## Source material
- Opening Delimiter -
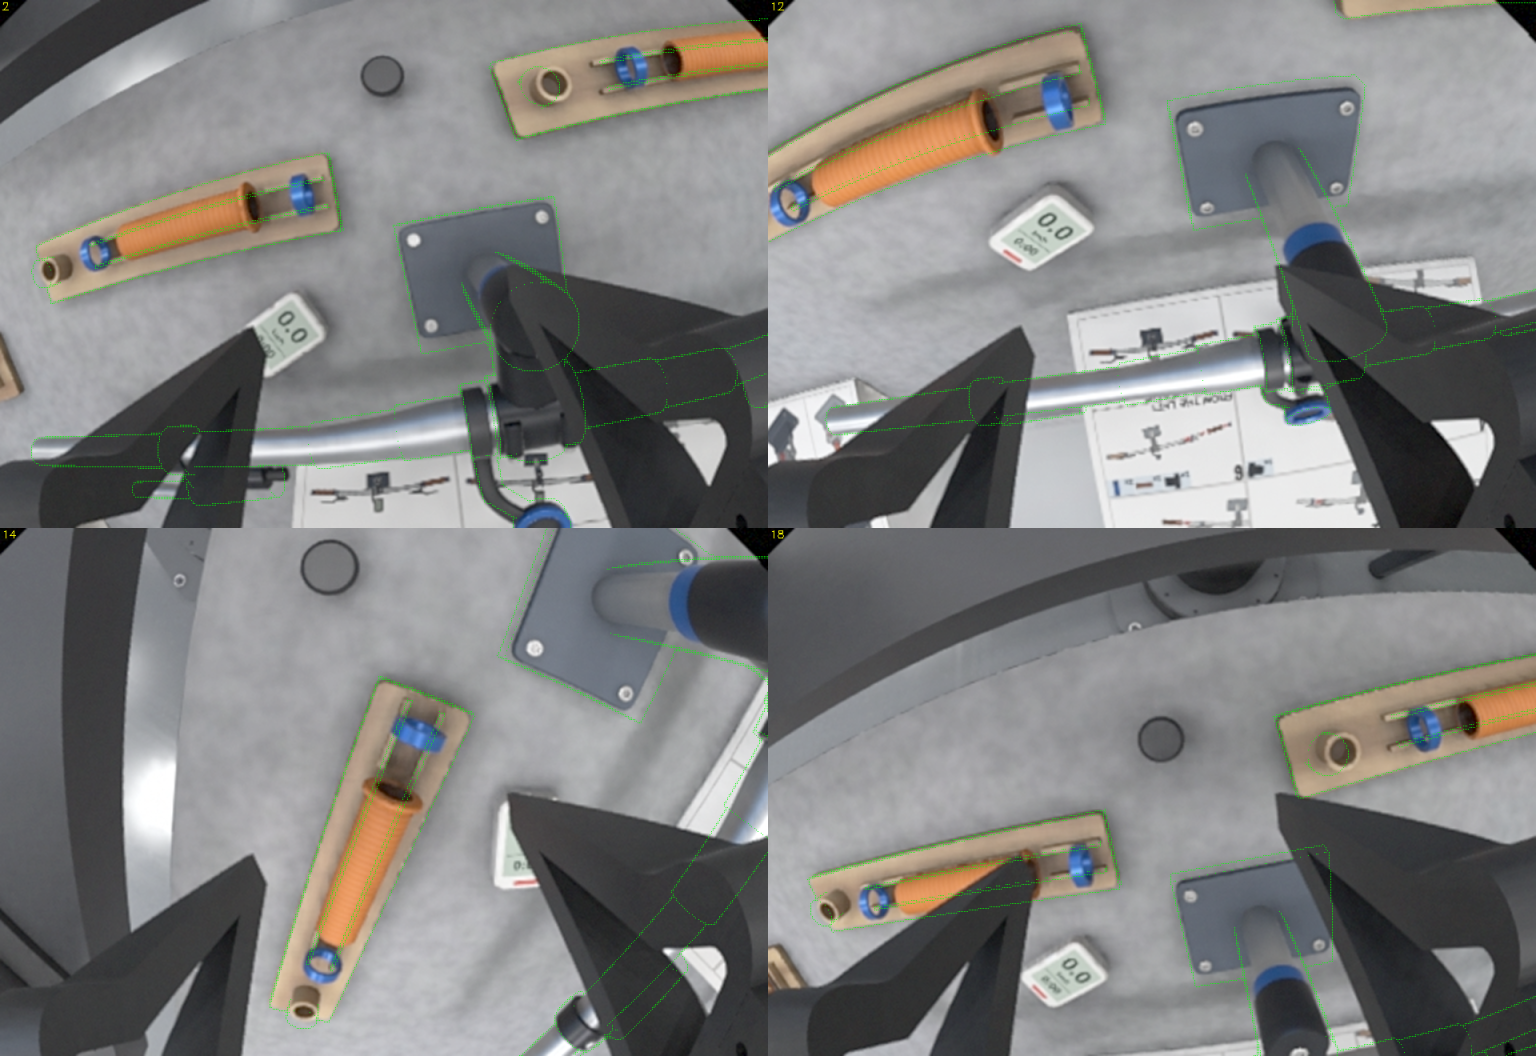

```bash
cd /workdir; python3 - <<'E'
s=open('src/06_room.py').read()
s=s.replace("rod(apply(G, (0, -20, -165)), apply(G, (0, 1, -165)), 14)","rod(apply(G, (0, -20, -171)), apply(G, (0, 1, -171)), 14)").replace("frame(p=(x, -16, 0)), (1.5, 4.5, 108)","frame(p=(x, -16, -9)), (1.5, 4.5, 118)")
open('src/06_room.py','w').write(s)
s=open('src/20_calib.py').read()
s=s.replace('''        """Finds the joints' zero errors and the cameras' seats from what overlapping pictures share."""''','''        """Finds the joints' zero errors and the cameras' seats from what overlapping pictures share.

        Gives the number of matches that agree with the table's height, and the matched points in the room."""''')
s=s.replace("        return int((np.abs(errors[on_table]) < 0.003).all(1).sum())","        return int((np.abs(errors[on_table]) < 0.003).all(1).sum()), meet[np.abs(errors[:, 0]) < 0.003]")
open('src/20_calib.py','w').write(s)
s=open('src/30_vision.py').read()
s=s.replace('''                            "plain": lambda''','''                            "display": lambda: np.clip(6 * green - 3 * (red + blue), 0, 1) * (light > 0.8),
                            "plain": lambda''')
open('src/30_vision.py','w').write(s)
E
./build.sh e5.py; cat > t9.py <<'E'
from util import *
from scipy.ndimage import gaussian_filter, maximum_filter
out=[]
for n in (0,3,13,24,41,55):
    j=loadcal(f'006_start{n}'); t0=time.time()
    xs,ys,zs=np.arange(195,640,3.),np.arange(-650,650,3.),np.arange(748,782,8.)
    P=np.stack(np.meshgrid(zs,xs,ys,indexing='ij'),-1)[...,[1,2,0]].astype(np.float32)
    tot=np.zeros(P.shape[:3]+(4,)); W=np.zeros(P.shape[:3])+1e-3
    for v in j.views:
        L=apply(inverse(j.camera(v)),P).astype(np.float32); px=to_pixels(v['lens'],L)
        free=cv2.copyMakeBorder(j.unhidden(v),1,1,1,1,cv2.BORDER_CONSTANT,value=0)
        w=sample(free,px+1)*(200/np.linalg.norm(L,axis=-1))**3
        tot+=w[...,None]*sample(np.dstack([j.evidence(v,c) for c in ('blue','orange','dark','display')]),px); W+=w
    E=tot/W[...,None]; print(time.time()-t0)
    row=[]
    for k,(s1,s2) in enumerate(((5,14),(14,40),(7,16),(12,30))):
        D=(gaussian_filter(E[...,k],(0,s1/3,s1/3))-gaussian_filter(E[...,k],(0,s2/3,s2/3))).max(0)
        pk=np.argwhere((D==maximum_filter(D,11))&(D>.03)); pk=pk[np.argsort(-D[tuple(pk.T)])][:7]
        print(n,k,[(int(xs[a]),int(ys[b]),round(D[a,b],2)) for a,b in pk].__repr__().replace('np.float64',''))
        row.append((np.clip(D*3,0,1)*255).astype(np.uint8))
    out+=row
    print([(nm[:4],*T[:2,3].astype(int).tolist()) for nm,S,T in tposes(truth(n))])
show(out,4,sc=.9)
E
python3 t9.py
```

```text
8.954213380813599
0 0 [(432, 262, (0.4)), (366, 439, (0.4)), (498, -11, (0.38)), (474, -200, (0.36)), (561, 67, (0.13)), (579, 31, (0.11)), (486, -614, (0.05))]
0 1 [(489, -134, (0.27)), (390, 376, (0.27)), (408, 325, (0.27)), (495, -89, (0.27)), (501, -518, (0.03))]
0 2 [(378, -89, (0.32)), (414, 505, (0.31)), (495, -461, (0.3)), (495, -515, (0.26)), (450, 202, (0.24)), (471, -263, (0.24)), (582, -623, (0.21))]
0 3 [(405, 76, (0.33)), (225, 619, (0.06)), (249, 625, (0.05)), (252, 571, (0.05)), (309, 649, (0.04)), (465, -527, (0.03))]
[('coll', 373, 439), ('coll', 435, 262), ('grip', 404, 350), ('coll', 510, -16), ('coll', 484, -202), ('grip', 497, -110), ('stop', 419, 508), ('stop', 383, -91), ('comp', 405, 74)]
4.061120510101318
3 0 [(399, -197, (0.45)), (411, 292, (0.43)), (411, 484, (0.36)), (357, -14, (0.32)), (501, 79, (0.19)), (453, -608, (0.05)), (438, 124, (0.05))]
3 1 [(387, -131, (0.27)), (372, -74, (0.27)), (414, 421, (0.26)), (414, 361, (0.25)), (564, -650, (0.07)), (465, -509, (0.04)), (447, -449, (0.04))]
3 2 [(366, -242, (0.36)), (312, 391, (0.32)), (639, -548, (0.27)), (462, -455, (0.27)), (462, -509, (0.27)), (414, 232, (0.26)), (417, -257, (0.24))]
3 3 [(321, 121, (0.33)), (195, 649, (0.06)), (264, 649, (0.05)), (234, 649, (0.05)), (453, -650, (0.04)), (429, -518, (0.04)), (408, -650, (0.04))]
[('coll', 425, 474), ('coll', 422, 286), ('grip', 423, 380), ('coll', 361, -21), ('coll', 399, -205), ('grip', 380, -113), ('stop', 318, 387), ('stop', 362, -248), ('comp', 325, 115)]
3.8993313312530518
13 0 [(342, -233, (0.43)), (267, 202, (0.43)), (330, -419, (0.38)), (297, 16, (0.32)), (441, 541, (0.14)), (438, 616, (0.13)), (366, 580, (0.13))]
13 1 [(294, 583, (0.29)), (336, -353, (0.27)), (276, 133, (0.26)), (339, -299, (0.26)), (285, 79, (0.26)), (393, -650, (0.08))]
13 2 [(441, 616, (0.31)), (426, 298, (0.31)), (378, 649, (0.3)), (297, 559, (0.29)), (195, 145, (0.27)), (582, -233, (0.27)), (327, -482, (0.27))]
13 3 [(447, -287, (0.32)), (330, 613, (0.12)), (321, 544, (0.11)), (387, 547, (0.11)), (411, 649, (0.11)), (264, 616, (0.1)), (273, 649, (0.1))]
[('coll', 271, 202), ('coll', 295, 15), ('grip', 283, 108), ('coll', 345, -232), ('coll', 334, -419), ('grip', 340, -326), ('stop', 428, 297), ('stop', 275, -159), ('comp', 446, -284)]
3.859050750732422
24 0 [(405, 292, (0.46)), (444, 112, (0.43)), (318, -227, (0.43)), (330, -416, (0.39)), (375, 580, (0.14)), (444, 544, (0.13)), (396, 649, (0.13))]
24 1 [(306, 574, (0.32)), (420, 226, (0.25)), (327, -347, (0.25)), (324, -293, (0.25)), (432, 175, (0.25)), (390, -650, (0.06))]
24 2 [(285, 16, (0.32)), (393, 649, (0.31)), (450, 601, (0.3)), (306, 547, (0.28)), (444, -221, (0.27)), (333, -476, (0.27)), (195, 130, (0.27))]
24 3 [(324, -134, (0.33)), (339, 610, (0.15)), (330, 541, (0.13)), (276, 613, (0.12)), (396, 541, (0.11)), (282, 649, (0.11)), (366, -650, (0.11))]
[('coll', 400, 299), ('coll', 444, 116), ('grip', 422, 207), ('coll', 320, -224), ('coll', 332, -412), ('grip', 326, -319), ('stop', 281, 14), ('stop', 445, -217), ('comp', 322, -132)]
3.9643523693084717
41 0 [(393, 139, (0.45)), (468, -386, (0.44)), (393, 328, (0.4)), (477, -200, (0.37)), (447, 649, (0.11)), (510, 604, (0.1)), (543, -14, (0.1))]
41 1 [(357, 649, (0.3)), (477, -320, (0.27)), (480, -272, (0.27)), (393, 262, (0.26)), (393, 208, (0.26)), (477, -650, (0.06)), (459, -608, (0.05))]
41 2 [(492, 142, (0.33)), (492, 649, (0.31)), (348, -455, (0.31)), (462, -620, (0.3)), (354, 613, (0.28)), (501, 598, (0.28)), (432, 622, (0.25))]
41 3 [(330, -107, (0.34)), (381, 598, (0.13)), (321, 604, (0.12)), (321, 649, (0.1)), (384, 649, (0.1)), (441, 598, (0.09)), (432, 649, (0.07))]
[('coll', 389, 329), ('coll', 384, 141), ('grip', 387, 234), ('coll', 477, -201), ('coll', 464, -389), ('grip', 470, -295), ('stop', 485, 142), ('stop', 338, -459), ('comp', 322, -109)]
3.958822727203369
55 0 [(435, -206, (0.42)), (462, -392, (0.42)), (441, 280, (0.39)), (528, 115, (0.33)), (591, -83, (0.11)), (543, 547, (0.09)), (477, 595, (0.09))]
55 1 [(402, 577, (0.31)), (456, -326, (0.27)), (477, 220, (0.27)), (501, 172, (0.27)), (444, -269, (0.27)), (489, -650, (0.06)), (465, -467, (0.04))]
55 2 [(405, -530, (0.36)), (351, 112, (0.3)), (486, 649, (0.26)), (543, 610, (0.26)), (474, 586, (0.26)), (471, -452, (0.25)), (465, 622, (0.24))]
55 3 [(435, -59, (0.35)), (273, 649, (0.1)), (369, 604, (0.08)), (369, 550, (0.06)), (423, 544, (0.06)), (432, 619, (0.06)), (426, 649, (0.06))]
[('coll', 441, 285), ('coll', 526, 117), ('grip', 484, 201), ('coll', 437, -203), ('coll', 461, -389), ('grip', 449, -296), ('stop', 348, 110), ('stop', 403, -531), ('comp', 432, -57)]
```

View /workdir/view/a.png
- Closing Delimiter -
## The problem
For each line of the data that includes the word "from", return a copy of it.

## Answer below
s=s.replace('''        """Finds the joints' zero errors and the cameras' seats from what overlapping pictures share."""''','''        """Finds the joints' zero errors and the cameras' seats from what overlapping pictures share.
from util import *
from scipy.ndimage import gaussian_filter, maximum_filter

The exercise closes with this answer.